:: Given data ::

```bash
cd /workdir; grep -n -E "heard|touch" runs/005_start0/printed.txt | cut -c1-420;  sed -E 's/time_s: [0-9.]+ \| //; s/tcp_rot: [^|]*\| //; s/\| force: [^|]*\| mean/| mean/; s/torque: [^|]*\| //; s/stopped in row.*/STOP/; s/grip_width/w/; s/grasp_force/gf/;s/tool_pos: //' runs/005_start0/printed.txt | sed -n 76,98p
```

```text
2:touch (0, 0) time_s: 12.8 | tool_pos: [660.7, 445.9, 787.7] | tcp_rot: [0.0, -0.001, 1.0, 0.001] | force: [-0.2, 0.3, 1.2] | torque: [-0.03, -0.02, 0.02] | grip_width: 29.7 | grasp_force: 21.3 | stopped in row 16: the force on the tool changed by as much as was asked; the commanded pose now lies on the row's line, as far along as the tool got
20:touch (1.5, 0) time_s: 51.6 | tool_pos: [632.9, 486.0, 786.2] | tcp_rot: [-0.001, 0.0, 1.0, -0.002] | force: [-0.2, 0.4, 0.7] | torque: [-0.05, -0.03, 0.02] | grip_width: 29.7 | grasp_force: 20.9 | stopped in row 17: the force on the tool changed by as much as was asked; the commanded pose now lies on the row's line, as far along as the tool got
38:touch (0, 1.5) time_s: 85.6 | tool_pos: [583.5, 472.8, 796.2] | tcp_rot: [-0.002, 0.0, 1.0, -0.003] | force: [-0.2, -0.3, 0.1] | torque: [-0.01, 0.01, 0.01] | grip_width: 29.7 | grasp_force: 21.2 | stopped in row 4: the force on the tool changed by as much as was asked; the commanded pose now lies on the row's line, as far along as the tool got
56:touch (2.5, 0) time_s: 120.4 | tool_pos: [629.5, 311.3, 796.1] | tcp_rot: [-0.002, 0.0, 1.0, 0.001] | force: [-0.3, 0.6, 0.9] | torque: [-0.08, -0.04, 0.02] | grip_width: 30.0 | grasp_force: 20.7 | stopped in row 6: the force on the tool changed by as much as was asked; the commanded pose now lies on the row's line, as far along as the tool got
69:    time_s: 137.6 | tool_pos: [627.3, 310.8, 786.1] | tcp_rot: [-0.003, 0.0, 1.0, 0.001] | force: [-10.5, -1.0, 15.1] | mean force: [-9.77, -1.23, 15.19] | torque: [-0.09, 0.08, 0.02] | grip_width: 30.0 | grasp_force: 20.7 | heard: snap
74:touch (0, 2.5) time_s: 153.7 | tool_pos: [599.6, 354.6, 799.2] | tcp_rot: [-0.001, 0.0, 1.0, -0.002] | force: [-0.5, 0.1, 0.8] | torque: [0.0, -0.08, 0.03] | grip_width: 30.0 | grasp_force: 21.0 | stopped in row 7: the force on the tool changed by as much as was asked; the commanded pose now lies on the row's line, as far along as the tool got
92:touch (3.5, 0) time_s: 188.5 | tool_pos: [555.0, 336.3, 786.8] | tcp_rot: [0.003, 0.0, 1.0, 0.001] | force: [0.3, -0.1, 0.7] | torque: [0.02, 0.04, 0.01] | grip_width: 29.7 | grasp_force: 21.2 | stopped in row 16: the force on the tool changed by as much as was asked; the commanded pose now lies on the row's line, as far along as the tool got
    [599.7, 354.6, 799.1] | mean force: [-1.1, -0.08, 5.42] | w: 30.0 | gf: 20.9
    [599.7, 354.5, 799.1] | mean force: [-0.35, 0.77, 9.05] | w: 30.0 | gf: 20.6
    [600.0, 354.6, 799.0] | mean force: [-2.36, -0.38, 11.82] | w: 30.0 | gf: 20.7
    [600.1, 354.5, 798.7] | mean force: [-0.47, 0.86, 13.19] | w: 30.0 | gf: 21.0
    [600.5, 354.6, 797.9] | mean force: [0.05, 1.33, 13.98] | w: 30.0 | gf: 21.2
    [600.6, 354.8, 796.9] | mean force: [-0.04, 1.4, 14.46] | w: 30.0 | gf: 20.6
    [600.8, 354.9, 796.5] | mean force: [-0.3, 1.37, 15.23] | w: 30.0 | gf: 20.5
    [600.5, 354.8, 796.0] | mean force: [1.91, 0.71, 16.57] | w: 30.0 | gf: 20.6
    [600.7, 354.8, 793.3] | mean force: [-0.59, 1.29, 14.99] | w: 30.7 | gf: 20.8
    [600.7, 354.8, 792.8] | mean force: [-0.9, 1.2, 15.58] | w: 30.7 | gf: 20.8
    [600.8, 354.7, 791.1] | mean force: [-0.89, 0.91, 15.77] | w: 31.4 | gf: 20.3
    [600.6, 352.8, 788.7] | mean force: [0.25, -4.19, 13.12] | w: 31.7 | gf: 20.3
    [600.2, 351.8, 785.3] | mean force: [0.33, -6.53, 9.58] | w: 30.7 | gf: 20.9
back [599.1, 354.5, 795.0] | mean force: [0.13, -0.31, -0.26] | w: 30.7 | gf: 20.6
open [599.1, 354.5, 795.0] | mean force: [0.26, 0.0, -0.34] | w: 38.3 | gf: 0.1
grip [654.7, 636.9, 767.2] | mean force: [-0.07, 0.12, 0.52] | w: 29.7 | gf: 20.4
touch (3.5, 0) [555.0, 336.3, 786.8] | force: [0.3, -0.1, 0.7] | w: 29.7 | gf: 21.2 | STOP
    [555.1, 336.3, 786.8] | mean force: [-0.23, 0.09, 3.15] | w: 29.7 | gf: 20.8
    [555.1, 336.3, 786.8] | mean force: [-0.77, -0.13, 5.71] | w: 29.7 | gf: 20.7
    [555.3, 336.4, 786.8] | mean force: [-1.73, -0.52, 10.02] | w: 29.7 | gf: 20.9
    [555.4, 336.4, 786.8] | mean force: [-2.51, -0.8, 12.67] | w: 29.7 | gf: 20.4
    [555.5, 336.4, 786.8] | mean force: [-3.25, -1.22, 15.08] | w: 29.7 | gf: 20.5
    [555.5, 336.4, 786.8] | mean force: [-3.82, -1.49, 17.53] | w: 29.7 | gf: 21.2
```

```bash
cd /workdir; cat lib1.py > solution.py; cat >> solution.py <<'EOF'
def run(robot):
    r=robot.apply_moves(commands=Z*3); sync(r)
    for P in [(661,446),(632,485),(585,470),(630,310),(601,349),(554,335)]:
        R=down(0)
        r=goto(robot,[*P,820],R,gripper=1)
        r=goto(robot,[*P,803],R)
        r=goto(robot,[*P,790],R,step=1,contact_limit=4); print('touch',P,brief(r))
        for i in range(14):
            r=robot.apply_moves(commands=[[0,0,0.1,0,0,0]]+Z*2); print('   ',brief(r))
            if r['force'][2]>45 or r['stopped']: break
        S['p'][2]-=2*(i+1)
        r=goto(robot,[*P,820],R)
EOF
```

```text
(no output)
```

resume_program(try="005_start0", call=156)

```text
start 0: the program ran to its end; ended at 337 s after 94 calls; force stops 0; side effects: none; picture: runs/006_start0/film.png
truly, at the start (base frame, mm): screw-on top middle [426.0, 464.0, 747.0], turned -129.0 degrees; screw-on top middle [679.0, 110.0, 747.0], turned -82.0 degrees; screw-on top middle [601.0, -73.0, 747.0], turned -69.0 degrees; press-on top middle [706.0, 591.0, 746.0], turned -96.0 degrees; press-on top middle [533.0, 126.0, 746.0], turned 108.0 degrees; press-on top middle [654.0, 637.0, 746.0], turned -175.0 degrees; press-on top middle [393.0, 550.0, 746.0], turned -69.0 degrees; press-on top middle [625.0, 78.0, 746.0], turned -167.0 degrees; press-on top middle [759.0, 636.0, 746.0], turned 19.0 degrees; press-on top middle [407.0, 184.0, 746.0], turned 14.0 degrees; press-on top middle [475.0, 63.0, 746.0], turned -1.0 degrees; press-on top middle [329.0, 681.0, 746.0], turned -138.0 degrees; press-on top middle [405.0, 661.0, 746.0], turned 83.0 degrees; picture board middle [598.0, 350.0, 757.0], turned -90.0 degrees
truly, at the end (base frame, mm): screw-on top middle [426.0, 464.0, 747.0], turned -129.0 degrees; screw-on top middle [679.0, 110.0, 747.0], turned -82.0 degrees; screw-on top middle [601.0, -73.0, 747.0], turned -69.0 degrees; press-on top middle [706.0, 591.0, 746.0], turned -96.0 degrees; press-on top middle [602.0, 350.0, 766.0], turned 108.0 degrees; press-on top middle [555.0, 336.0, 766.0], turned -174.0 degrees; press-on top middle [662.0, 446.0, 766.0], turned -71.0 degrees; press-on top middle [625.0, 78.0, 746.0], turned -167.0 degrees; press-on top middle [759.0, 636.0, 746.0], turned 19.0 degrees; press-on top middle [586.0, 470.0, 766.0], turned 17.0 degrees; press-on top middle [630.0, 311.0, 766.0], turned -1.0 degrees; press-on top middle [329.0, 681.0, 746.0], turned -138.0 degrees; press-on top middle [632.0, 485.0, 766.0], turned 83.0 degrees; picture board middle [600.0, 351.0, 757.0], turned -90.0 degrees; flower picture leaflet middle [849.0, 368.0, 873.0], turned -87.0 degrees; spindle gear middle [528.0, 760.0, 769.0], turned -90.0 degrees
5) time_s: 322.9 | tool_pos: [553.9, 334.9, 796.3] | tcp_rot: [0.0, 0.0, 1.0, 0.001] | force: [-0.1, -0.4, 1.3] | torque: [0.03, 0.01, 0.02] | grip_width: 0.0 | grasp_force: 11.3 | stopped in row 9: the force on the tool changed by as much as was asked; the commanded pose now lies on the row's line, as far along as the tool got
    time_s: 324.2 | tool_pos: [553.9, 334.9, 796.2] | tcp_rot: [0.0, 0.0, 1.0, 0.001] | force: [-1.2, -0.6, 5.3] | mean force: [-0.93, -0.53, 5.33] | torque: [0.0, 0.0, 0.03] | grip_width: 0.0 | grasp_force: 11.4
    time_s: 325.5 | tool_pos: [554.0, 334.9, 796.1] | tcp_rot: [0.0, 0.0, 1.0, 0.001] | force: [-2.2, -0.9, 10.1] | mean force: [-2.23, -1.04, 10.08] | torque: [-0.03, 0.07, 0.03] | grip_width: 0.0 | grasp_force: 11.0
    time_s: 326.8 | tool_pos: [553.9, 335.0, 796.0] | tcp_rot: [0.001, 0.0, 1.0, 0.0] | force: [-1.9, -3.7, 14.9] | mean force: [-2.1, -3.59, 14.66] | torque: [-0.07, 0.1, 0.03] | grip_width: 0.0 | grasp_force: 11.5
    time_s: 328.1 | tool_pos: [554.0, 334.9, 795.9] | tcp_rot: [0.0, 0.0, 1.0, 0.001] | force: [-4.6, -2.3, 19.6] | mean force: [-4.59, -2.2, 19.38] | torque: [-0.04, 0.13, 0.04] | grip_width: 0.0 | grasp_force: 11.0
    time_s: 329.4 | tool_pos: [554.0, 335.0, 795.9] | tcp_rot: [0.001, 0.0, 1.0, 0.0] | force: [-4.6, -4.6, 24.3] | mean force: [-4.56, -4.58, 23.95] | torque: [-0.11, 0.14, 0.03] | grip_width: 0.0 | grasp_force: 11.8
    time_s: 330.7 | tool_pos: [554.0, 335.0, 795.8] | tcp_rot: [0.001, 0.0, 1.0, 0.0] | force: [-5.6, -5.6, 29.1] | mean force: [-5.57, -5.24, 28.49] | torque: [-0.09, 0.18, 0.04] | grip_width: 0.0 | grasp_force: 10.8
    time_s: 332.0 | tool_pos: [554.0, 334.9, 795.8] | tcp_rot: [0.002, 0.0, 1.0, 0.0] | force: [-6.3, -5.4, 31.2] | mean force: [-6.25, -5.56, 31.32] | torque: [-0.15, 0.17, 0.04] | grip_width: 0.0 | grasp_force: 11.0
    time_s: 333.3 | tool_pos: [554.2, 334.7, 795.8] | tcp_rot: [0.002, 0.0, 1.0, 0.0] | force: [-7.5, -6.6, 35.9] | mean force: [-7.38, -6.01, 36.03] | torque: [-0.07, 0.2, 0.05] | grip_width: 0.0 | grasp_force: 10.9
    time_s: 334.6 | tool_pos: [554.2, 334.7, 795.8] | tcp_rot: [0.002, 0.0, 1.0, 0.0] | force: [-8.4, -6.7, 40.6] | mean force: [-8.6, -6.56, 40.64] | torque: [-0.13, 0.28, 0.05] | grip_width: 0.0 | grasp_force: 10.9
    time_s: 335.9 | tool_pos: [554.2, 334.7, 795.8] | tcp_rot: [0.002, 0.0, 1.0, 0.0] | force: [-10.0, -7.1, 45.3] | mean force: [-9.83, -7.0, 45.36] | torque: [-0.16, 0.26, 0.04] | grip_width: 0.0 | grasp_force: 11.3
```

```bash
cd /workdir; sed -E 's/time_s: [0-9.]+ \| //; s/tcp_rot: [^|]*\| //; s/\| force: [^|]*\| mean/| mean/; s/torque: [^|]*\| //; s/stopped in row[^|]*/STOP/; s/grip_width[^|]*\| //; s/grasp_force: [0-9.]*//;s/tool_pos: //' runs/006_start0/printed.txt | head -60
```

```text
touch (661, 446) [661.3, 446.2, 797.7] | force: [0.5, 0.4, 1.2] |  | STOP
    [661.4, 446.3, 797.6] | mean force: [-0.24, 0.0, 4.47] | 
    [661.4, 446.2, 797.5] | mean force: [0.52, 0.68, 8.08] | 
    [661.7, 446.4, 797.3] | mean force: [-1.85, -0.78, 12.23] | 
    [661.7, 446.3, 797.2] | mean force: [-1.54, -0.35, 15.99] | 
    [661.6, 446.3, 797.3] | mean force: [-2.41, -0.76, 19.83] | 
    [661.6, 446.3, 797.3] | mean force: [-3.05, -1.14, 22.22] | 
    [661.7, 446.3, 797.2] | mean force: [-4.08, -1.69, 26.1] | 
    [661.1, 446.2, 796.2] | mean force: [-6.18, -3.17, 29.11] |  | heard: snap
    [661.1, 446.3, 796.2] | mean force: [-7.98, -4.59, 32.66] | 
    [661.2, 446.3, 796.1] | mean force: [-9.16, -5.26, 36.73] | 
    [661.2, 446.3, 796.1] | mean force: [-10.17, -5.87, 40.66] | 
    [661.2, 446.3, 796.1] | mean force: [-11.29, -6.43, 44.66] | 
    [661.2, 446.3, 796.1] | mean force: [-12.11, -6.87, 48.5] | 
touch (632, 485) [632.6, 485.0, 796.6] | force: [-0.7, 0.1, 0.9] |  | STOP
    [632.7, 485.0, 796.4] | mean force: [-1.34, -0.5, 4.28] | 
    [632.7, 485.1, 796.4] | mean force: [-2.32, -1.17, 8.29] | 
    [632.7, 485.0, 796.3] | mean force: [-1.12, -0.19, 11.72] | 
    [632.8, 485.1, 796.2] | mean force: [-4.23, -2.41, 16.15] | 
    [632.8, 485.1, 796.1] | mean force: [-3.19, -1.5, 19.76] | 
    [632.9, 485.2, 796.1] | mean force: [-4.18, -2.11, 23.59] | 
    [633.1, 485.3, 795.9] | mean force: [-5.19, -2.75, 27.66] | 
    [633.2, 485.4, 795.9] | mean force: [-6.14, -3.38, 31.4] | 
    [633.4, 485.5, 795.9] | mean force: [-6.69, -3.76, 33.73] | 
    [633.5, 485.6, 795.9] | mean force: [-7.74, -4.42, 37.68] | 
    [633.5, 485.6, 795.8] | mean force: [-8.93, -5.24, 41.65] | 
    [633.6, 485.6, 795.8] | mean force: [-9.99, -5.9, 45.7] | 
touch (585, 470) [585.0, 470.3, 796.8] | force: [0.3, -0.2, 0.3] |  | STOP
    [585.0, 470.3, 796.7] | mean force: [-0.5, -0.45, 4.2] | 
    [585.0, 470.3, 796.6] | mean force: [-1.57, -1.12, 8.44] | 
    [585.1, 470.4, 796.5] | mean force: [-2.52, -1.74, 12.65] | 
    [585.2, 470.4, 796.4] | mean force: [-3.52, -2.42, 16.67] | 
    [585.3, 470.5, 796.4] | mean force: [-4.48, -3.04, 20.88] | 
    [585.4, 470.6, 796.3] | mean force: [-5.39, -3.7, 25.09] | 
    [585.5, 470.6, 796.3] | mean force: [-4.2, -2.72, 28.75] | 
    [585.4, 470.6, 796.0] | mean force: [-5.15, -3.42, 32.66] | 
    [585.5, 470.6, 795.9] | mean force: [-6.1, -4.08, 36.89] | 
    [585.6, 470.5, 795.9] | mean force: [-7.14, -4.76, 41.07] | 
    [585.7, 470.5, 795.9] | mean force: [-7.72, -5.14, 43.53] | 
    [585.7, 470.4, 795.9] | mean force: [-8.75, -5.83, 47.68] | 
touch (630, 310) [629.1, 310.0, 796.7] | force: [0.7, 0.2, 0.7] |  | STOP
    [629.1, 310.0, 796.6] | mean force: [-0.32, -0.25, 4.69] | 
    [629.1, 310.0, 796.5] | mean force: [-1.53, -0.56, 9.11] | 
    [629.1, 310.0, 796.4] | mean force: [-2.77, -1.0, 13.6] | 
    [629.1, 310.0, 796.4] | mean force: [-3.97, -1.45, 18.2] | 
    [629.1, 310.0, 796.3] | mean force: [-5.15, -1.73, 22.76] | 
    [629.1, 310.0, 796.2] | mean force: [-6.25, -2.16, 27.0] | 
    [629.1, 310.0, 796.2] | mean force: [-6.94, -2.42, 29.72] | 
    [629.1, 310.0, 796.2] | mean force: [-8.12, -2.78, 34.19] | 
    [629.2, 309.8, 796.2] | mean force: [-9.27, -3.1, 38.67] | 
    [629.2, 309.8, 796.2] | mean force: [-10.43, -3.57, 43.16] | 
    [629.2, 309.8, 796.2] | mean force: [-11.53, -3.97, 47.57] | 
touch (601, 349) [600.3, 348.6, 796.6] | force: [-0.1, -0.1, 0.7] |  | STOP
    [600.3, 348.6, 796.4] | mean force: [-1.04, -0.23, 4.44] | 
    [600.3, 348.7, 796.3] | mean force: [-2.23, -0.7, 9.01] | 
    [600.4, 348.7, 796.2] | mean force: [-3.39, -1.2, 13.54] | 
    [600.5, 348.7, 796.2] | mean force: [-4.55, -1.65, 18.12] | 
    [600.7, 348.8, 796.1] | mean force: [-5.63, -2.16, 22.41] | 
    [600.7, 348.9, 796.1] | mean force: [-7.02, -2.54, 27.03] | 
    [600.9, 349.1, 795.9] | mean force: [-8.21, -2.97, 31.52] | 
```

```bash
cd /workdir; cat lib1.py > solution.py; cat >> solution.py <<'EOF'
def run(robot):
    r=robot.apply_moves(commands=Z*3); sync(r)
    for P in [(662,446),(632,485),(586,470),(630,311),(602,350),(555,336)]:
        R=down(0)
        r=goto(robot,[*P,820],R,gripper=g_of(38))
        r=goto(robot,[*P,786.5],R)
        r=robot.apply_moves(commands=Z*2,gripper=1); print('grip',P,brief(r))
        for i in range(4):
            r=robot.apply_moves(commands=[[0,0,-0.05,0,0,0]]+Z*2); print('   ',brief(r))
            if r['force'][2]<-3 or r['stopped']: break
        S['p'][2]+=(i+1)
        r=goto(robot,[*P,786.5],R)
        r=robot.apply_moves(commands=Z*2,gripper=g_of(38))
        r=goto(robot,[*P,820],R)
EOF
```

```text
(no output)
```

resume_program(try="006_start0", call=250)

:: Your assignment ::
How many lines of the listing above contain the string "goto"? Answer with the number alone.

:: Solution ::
8